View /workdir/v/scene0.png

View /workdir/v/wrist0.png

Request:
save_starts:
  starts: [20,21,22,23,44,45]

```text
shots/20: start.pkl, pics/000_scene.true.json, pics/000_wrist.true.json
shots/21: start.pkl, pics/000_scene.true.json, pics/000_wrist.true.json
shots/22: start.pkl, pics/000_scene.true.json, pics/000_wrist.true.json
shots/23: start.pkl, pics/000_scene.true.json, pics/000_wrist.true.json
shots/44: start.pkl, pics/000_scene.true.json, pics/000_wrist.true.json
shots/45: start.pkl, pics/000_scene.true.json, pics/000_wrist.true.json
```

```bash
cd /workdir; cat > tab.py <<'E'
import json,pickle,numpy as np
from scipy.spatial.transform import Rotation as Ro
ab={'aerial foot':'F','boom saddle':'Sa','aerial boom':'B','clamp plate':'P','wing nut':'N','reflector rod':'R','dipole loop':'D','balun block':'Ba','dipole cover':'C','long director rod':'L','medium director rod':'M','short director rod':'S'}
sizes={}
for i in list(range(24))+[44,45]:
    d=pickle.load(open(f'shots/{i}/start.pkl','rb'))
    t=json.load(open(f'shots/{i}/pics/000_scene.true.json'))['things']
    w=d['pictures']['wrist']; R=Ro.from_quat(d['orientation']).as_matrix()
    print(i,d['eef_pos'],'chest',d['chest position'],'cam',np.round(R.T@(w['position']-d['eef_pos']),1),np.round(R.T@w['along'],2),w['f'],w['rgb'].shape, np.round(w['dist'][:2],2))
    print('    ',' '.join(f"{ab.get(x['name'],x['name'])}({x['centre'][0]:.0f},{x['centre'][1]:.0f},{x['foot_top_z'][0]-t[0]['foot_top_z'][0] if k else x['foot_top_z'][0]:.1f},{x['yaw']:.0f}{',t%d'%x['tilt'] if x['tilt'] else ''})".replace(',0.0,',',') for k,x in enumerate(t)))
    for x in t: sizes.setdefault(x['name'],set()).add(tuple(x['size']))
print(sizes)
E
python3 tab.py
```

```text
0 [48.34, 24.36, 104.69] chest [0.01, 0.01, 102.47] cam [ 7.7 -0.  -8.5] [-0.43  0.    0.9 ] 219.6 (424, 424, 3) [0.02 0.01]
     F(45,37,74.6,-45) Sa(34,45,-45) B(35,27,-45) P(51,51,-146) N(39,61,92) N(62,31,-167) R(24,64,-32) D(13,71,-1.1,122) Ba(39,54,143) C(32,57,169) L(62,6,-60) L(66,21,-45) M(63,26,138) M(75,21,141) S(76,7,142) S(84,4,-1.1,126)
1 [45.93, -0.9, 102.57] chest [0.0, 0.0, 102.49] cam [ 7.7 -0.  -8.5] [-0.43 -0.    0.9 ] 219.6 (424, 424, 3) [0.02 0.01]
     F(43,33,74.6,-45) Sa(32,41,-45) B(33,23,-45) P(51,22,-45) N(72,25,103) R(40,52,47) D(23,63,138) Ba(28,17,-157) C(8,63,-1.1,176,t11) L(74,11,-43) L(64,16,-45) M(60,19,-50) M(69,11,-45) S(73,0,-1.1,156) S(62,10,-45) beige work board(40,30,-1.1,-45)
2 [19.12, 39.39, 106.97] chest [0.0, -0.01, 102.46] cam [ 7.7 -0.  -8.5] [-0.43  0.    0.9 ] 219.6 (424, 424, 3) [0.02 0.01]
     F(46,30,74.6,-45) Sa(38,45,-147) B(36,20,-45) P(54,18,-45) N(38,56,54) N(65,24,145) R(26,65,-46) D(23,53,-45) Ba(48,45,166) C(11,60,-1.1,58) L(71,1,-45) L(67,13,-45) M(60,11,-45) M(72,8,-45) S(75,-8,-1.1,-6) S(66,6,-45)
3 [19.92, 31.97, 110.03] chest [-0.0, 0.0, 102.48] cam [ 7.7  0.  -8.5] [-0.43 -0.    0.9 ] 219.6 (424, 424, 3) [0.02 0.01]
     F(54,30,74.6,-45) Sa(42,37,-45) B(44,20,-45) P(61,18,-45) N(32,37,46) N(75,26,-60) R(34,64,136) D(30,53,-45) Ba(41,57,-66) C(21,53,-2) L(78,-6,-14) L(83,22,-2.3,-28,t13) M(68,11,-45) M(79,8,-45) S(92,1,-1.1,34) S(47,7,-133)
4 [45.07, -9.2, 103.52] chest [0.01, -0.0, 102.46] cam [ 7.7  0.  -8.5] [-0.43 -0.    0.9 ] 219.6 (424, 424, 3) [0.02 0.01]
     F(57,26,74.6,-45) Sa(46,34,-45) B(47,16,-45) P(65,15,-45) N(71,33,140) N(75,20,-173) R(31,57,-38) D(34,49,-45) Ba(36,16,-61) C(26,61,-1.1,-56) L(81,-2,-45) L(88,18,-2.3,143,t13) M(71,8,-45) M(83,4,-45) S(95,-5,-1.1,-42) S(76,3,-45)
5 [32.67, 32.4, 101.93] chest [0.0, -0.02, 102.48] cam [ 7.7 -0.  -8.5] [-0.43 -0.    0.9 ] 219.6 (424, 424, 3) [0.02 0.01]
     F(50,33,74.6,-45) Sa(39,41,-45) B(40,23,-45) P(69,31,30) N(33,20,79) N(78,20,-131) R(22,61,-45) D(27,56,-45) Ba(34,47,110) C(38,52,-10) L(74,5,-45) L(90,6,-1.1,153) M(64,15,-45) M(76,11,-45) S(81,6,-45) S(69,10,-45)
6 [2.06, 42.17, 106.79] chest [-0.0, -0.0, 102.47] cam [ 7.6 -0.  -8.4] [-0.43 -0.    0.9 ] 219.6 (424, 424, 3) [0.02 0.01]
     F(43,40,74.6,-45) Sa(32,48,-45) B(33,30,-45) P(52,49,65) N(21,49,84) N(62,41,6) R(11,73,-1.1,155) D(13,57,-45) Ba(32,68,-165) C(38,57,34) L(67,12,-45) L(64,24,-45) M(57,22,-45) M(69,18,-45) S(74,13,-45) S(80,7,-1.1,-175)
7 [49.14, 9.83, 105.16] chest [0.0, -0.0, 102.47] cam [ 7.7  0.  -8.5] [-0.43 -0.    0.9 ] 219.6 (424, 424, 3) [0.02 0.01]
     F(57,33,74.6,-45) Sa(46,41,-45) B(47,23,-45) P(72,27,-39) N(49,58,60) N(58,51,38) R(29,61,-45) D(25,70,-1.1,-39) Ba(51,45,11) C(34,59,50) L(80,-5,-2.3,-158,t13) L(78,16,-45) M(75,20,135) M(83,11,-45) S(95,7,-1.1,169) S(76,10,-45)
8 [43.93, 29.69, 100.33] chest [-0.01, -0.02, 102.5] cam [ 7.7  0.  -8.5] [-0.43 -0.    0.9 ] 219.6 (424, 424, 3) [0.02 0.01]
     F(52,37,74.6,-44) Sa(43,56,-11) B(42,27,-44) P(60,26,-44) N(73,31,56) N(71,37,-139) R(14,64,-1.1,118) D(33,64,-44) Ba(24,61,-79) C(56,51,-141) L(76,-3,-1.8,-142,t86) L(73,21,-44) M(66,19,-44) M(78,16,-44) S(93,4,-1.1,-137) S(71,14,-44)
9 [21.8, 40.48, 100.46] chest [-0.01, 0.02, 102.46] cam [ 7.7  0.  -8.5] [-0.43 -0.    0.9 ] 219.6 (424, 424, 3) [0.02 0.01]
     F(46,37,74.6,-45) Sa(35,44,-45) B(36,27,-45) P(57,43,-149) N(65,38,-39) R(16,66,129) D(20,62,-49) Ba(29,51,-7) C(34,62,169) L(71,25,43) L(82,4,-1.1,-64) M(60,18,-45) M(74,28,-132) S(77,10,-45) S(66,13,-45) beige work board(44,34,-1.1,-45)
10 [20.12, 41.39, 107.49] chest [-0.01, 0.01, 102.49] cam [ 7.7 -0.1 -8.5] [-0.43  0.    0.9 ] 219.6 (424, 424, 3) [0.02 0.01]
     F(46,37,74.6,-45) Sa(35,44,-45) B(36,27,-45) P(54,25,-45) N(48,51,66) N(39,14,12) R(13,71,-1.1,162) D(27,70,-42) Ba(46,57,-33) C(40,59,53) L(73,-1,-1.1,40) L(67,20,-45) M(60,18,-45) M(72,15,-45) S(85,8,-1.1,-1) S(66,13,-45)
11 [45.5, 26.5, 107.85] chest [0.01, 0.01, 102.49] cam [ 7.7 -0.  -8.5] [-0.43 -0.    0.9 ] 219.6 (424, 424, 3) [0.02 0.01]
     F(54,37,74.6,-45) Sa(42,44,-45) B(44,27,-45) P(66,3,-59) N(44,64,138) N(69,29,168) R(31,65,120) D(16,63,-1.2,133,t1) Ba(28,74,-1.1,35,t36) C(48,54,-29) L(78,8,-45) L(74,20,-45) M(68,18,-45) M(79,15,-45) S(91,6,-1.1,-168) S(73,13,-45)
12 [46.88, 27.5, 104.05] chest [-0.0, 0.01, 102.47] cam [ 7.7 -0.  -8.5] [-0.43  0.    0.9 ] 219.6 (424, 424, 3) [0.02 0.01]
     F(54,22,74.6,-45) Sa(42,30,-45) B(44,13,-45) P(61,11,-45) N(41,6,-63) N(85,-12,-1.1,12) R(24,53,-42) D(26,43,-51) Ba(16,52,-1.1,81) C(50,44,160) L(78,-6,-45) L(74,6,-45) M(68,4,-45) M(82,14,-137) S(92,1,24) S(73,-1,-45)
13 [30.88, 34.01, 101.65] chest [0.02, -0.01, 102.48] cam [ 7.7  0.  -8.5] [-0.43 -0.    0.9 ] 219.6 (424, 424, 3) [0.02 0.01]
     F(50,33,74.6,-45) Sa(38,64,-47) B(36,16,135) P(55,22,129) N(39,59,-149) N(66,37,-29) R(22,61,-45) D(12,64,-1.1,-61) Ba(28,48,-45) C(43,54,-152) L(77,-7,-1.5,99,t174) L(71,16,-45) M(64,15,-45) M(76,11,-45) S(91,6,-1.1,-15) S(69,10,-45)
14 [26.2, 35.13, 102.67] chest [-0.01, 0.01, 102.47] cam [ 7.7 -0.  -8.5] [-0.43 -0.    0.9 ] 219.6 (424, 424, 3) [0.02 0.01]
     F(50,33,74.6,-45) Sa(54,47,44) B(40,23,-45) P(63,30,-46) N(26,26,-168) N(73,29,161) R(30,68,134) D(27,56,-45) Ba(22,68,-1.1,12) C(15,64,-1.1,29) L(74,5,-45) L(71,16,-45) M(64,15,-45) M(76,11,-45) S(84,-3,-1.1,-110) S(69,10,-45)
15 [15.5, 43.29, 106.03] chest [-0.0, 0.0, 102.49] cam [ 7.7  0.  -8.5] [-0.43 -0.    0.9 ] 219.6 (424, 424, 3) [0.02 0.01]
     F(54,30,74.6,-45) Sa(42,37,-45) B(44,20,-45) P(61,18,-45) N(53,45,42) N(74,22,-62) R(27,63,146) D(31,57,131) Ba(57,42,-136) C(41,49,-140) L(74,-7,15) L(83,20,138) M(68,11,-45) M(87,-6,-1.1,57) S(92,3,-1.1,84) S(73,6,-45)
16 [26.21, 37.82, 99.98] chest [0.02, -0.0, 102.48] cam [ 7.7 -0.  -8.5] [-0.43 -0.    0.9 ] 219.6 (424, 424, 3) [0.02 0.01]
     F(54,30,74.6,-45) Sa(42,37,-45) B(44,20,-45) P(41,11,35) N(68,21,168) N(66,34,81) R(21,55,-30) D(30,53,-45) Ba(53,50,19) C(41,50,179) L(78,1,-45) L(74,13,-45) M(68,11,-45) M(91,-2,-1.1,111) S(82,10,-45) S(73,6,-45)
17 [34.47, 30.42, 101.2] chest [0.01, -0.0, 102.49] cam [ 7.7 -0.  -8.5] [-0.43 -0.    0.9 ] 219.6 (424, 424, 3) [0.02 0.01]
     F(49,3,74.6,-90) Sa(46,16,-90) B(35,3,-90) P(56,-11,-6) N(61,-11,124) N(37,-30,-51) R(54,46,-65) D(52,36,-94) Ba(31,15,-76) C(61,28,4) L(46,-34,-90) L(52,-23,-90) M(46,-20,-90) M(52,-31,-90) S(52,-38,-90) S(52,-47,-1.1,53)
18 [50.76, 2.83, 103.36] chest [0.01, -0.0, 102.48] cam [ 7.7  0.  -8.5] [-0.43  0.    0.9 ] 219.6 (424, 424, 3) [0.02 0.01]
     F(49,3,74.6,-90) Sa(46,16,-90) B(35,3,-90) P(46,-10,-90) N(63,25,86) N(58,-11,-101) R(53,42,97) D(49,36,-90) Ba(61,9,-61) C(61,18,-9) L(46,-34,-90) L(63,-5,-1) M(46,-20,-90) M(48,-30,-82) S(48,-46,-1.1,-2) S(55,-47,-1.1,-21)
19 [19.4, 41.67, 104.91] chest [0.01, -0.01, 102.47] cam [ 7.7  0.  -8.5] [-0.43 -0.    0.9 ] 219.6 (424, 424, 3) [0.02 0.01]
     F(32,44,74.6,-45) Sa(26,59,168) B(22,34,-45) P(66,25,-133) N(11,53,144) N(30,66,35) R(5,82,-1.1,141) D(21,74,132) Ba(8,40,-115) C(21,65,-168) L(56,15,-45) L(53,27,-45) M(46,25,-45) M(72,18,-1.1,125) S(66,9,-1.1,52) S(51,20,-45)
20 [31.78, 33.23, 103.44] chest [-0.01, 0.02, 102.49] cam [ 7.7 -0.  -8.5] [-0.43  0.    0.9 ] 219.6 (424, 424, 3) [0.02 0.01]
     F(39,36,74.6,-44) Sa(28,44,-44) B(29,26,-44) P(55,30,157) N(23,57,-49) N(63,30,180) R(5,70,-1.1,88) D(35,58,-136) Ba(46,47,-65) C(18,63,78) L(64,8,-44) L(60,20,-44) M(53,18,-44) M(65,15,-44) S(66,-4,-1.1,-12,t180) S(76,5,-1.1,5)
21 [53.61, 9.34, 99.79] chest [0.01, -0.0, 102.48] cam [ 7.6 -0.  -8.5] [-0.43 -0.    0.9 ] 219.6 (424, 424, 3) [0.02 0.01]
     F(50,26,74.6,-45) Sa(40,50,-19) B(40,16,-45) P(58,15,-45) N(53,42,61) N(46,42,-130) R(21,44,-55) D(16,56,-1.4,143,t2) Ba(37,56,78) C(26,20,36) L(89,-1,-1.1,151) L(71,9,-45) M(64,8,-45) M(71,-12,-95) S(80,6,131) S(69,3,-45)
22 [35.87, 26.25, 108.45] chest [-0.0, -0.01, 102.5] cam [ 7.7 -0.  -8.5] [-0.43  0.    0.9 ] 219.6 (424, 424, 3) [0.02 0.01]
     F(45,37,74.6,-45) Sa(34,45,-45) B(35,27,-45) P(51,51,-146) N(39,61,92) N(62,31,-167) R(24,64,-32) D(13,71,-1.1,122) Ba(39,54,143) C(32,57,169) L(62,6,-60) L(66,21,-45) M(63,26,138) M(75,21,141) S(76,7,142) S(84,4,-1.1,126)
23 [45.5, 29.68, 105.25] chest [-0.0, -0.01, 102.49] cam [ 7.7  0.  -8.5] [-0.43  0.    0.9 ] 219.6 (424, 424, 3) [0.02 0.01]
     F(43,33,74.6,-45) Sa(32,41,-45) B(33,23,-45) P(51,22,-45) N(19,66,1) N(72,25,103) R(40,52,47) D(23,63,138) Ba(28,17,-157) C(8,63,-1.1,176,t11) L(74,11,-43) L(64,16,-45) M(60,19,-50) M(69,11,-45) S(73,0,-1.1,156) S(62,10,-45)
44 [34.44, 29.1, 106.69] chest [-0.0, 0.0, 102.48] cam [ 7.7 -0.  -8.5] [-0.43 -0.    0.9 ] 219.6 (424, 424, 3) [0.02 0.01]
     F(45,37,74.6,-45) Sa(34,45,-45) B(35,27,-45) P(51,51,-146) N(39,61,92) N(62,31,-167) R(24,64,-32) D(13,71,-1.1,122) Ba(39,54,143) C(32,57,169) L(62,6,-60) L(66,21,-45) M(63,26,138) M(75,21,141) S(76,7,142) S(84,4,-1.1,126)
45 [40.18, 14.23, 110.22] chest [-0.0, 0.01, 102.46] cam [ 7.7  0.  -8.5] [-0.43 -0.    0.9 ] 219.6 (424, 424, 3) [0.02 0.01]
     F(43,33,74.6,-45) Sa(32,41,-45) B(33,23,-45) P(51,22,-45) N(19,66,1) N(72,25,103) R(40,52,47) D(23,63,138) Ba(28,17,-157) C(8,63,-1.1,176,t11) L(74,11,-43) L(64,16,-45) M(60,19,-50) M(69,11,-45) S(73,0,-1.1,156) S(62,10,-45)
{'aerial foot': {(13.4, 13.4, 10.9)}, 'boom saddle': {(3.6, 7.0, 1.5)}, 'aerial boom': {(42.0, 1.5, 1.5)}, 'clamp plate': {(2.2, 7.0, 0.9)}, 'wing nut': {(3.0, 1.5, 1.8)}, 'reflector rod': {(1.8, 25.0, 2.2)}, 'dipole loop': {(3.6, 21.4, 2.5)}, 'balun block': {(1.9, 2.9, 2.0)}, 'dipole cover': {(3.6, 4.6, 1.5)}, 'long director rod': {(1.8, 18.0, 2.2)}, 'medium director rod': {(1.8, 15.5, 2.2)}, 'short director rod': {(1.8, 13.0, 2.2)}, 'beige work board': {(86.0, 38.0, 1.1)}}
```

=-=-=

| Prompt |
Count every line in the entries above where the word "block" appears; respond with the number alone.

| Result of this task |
2